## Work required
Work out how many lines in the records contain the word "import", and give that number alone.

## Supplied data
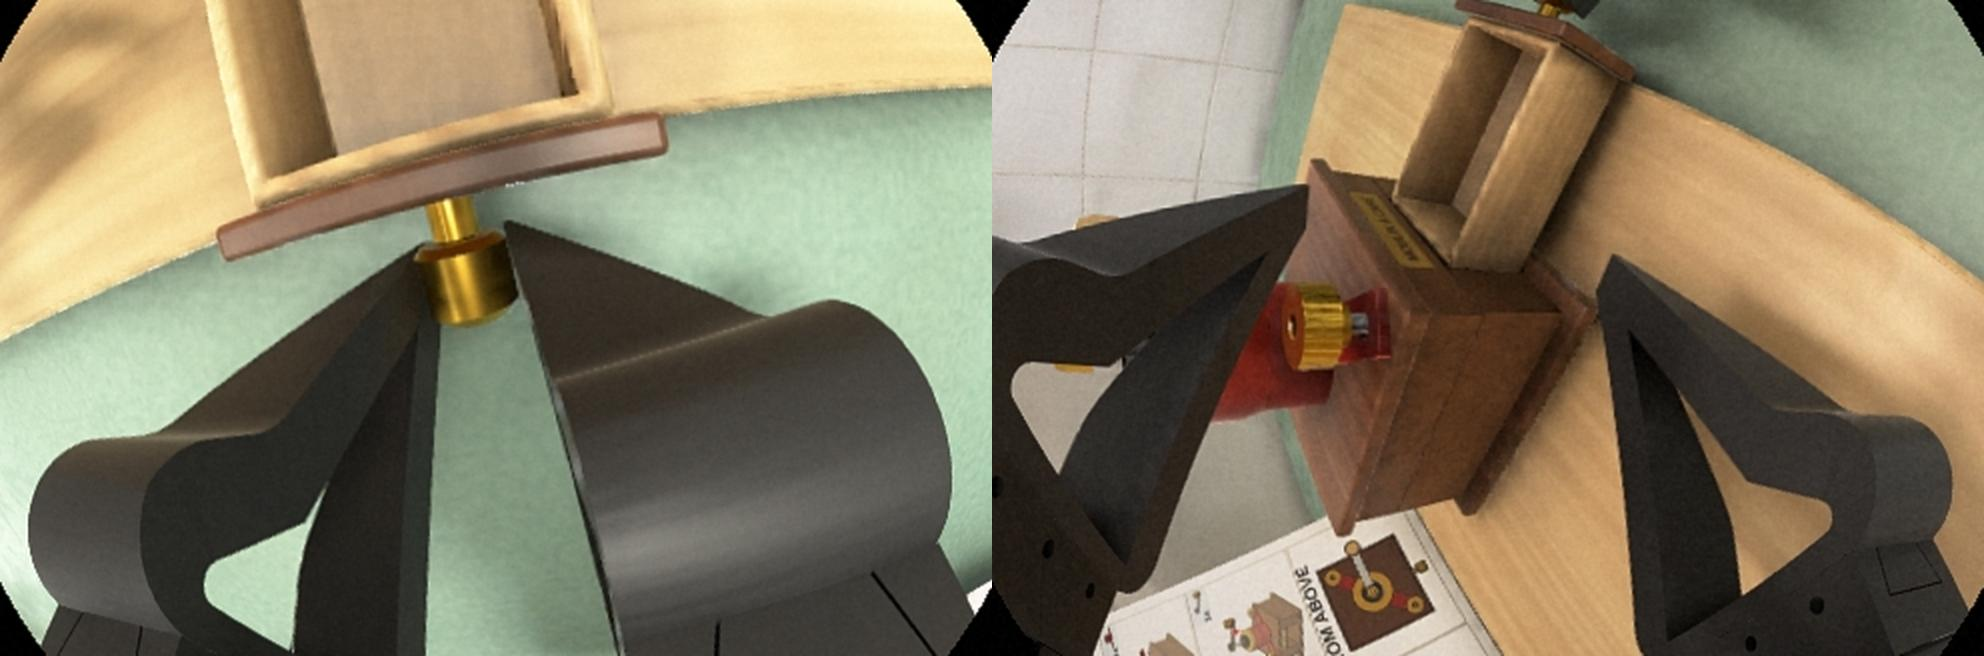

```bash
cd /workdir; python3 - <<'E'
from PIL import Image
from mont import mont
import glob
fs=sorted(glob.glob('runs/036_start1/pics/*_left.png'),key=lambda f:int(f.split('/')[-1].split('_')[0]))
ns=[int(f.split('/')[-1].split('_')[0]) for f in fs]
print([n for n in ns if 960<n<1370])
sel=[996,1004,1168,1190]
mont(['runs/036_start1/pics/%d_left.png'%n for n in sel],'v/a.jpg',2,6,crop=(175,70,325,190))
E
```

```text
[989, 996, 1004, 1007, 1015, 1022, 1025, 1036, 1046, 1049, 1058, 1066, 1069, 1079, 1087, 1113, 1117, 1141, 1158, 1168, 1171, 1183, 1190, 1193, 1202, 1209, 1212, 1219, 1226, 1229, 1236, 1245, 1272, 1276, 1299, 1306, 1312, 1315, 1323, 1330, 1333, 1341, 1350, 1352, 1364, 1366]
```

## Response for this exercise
3